Sem’s wife died sick and weak from starvation just ten days after the Khmer Rouge regime was toppled.

“I also lost one son during the Khmer Rouge. A son of 15. He got a bad fever and died,” he said hesitantly, staring at his hands, examining the white age spots on them.

Soyas, 21 - Sem’s youngest child with his current wife - is of a luckier generation. In her lifetime, religious tolerance has been enshrined in the Cambodian constitution and Cham Muslims face little discrimination, some even holding high-ranking government positions.

Soyas - dressed like many Cambodian students in jeans and a T-shirt emblazoned with an English language slogan (in her case, the word “Lover”) - is studying banking at university in the capital, but has returned to the countryside to celebrate the last three days of Ramadan with her family as well as Eid.

“For me I only fast for a few days, not the full month,” she said in halting English. “I can read Cham language and I live in Phnom Penh but I come back for Ramadan.”

At university she says she feels a fully integrated member of Cambodian society, with Buddhists and Christians as well as other Muslims among her friends.

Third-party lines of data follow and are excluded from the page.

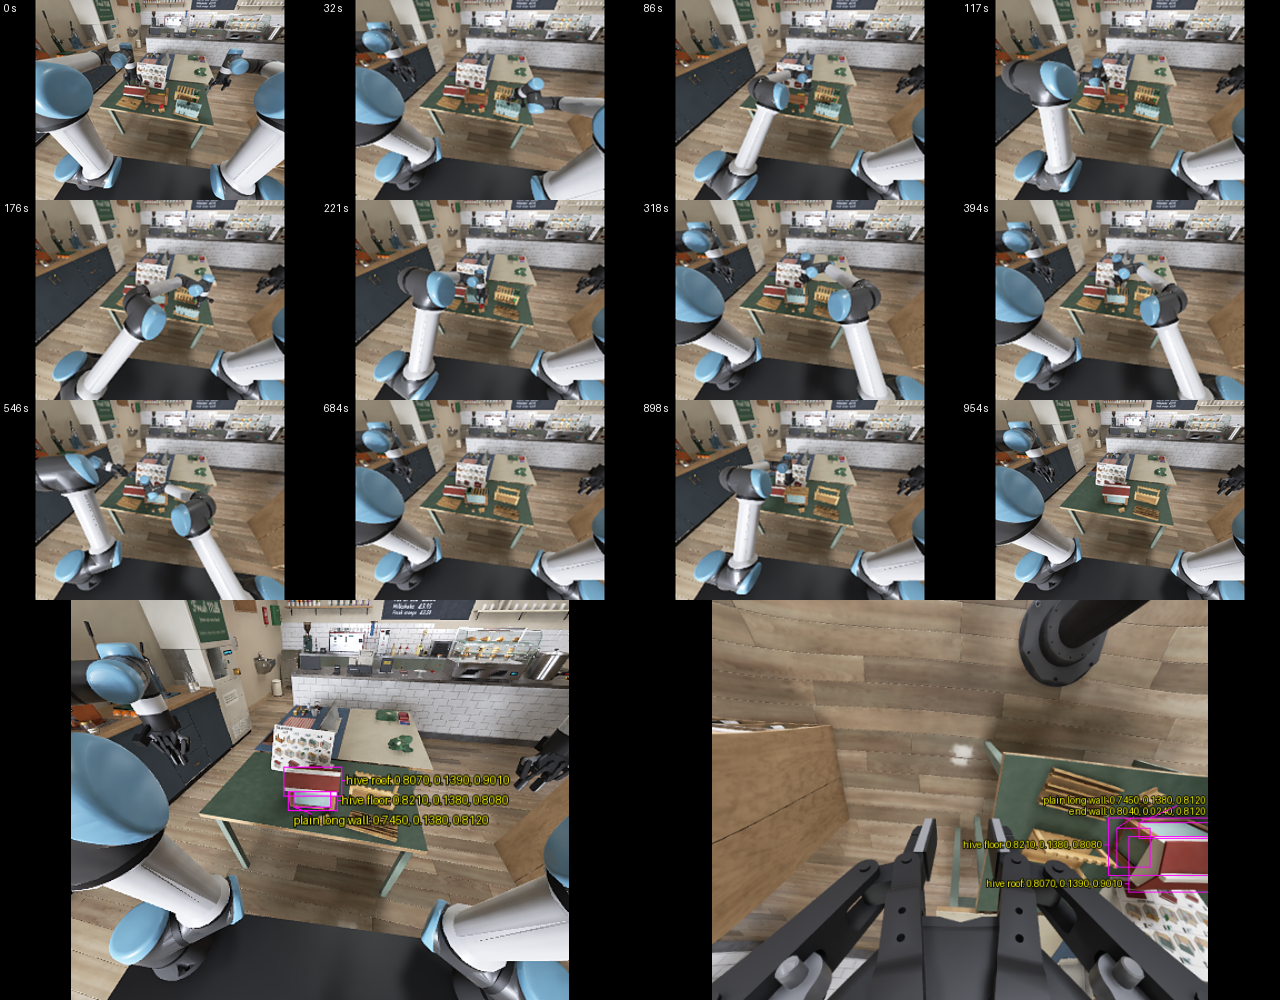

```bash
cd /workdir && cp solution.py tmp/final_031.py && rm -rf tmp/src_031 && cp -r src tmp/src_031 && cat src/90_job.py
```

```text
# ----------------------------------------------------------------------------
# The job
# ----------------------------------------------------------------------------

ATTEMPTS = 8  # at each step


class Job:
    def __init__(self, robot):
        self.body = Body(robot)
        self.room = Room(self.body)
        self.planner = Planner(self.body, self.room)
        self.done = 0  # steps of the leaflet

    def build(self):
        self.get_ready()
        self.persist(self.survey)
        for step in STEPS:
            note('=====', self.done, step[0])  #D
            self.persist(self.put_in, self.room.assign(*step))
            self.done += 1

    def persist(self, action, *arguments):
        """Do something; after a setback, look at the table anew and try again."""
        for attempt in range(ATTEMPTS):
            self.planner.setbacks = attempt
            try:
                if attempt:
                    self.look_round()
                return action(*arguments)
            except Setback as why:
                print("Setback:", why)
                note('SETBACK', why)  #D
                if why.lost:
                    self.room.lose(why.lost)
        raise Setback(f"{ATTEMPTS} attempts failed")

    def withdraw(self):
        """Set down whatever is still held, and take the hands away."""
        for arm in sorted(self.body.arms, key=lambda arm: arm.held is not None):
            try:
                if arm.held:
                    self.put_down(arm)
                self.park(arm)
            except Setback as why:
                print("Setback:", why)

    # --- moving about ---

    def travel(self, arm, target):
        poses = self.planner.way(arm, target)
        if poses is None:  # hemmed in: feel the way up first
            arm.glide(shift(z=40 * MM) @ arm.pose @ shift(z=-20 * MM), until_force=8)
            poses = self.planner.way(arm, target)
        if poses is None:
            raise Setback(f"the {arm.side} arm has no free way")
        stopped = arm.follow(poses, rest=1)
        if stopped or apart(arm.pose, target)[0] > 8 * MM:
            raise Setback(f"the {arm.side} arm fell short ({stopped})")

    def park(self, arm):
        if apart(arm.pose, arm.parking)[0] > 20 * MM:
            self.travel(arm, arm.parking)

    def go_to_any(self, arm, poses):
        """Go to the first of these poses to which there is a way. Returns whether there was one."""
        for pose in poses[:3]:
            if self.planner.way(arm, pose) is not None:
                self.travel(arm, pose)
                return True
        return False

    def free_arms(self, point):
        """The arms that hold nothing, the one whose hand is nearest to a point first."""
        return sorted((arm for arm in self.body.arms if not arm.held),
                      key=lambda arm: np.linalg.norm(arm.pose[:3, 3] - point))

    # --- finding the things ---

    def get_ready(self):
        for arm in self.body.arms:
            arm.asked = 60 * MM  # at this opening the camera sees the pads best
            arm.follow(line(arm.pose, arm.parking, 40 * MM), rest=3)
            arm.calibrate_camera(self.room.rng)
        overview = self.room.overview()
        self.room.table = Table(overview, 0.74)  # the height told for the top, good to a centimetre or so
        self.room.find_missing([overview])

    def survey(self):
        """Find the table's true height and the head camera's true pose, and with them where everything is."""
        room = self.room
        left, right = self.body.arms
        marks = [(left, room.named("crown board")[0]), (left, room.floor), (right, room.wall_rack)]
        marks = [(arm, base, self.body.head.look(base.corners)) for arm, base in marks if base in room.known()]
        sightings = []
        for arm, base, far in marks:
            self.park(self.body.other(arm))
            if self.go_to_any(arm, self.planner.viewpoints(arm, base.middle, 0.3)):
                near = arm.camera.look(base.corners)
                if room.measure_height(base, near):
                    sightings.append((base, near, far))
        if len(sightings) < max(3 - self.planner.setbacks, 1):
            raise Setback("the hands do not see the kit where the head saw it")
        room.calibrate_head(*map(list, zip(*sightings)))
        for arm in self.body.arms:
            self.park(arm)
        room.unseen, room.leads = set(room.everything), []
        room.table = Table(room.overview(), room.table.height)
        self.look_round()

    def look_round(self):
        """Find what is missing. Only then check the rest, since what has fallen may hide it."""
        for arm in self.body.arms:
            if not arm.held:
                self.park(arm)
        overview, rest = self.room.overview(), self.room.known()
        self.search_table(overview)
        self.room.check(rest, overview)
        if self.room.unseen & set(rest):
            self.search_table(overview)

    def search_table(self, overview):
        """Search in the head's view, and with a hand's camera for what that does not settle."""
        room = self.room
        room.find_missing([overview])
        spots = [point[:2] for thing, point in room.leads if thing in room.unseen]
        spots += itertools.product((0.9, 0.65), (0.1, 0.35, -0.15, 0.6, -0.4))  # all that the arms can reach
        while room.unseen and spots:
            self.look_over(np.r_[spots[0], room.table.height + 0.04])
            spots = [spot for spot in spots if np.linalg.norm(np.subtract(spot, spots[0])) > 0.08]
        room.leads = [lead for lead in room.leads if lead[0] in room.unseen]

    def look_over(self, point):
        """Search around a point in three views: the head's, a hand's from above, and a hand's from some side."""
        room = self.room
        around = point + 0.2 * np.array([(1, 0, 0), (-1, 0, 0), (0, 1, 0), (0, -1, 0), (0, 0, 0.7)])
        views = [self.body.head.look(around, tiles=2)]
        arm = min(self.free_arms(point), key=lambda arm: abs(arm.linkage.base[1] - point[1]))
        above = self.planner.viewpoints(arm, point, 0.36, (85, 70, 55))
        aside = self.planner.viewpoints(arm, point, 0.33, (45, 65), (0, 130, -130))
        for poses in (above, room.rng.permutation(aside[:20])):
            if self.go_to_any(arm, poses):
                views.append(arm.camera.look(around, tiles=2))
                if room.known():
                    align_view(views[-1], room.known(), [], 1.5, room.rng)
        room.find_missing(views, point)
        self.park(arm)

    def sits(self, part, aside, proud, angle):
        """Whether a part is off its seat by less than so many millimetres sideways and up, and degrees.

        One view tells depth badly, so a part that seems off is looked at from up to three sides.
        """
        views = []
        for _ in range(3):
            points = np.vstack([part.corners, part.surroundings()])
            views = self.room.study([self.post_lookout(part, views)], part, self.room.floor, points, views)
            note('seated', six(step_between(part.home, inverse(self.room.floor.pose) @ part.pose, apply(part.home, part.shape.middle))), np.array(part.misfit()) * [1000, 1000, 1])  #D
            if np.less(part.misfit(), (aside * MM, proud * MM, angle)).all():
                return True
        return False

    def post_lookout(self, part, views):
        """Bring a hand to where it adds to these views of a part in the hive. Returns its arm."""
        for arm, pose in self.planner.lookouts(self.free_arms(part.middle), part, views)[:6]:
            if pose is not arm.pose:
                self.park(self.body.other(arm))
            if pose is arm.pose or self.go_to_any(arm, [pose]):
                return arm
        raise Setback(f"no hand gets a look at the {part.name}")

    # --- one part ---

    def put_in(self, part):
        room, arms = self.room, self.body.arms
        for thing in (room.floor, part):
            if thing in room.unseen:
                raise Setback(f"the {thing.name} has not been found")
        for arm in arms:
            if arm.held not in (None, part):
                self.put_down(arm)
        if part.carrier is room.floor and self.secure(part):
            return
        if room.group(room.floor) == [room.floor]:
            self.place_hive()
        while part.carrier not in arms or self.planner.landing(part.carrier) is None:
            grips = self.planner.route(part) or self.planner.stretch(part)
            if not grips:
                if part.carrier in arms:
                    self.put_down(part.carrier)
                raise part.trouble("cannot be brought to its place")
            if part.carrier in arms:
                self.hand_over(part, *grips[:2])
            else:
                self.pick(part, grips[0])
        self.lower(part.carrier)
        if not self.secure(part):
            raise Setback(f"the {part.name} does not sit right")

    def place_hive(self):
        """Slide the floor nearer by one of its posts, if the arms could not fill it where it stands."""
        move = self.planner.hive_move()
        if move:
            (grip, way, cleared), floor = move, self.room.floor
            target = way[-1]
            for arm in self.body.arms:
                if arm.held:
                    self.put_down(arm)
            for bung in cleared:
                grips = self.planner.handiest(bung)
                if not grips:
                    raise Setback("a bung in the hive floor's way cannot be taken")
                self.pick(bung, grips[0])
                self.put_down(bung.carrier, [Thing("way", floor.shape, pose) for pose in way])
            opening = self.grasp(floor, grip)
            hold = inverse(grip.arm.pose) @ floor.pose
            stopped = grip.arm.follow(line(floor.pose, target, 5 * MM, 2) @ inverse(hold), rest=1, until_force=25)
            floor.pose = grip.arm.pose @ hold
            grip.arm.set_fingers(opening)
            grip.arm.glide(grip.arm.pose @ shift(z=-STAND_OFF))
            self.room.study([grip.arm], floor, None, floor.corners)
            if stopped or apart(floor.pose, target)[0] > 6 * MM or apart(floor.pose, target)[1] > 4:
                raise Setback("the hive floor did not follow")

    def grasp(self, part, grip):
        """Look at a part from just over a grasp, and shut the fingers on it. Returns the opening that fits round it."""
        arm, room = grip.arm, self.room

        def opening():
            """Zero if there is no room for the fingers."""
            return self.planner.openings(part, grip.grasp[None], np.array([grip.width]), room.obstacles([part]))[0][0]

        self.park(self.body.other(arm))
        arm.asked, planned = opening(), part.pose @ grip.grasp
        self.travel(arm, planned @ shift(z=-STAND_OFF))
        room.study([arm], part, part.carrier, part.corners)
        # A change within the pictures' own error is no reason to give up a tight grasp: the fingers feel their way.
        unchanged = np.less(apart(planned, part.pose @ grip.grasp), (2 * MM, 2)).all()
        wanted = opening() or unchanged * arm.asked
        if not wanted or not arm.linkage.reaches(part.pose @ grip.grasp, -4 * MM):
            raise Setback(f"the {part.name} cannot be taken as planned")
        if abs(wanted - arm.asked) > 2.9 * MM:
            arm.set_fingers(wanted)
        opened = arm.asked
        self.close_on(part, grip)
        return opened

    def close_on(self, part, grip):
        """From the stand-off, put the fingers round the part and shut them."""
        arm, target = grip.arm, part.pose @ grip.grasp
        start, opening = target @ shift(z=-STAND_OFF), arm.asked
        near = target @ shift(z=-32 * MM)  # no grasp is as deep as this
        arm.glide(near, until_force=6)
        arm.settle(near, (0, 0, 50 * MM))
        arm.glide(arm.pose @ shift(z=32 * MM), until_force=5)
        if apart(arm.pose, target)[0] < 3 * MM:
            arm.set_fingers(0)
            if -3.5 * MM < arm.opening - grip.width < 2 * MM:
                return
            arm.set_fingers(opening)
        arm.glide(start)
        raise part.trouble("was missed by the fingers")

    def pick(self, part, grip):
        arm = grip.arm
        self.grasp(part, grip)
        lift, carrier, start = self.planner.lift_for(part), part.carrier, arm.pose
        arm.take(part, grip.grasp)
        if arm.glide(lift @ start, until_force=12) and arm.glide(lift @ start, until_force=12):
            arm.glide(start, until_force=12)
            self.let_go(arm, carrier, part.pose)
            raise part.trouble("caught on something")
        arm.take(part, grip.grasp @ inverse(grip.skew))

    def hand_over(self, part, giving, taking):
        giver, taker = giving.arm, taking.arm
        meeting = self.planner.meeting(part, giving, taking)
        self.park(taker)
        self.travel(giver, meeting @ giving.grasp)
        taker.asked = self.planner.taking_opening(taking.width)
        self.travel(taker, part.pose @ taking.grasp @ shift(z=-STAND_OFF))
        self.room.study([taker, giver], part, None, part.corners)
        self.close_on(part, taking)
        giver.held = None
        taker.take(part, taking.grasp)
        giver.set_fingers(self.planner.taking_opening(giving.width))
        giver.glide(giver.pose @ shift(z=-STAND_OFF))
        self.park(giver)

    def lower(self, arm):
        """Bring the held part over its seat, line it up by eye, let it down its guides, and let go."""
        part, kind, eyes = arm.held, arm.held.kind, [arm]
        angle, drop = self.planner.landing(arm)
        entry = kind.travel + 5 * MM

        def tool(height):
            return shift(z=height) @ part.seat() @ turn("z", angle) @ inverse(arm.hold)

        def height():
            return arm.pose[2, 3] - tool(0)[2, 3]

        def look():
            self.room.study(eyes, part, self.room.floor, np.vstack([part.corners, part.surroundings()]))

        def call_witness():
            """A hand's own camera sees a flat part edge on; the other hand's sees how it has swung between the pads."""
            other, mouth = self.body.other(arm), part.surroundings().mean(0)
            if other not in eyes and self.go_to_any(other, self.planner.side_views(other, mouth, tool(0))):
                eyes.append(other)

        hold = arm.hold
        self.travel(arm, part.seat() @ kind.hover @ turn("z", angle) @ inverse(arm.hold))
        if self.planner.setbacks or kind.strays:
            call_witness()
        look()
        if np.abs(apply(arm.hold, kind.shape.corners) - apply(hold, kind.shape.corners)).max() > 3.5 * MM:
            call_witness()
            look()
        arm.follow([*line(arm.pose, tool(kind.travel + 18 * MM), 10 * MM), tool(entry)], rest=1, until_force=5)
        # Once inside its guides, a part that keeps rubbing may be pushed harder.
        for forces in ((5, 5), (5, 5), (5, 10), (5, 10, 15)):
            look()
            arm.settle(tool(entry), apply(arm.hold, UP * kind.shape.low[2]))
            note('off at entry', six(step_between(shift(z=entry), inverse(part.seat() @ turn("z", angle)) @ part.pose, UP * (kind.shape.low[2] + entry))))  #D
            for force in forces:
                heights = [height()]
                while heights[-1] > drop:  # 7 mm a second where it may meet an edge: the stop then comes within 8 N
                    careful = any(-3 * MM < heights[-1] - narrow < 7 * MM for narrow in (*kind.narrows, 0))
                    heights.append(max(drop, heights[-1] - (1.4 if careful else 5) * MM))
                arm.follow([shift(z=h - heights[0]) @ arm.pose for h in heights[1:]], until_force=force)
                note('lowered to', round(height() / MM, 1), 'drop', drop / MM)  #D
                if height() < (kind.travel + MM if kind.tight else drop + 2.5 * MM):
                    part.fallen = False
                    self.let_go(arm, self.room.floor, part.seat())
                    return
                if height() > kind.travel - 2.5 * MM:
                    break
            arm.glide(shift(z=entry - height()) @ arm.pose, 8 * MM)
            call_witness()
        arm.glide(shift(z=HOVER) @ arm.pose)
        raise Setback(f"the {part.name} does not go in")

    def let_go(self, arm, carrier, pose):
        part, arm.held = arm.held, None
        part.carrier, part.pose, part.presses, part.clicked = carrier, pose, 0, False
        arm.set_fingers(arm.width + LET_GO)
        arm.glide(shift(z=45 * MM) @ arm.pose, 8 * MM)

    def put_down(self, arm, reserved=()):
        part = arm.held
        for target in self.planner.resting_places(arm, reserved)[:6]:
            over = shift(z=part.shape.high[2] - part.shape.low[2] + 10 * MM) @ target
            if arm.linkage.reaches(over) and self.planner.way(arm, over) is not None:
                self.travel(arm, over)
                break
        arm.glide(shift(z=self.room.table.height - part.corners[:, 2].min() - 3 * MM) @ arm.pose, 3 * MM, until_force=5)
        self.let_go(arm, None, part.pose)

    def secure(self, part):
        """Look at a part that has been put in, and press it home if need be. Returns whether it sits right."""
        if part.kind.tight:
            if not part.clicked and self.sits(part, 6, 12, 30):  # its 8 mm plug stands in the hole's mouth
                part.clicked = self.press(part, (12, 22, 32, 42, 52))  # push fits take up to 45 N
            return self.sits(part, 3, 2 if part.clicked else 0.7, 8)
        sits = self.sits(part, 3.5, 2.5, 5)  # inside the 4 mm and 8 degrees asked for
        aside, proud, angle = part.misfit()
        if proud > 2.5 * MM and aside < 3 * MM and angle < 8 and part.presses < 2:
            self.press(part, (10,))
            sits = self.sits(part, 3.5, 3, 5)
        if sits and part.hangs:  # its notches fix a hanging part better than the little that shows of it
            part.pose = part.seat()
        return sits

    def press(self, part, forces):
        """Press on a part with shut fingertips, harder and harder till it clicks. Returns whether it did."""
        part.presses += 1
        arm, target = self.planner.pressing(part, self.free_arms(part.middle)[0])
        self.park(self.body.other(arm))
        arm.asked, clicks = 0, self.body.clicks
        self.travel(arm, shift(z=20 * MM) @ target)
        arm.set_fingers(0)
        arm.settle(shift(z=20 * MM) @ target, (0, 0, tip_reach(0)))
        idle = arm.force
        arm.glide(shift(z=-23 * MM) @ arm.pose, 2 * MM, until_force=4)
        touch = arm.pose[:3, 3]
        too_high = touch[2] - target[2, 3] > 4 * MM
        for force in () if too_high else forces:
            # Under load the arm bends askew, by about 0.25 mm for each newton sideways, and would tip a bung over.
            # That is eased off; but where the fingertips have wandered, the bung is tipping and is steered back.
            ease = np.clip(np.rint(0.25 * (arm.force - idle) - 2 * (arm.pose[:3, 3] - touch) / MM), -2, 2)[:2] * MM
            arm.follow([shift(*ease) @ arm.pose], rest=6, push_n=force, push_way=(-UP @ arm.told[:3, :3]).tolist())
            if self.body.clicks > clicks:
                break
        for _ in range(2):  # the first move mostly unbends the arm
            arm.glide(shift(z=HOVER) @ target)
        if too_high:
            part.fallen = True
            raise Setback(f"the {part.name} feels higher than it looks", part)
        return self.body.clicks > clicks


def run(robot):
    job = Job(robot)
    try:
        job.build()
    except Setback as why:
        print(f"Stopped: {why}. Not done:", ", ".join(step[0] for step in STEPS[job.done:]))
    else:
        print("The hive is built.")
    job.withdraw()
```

Last week, Prime Minister Hun Sen held his first ever Iftar for members of the Muslim community in Phnom Penh, where he dismissed allegations made in a video by the Islamic State of Iraq and the Levant that the radical group had Cambodians among them.

“It is not applicable to Cambodian Muslims. I am a Buddhist person and I do not accept the use of the words ‘Muslim extremists,’” he said.

Cham researcher Leb Ke says that Cambodian Muslims know little of the troubles in the Middle East, even headline news such as Israel's bombardment of Gaza.

“People don't know about the news on the Middle East. They hear from the Imam, but the Imam does not watch the news - he gets it from the network of mosques from other countries,” he said.

Ke warned that the Cham Bani sect is losing members to "modern" Islam all the time, many forgetting their roots.

Middle Eastern countries often fund the building of mosques in Cambodia, give scholarships and donate gifts such as dates to the Muslim population during Ramadan.

“After Bani go to study in Saudi,” they come back with changed ideas, he said.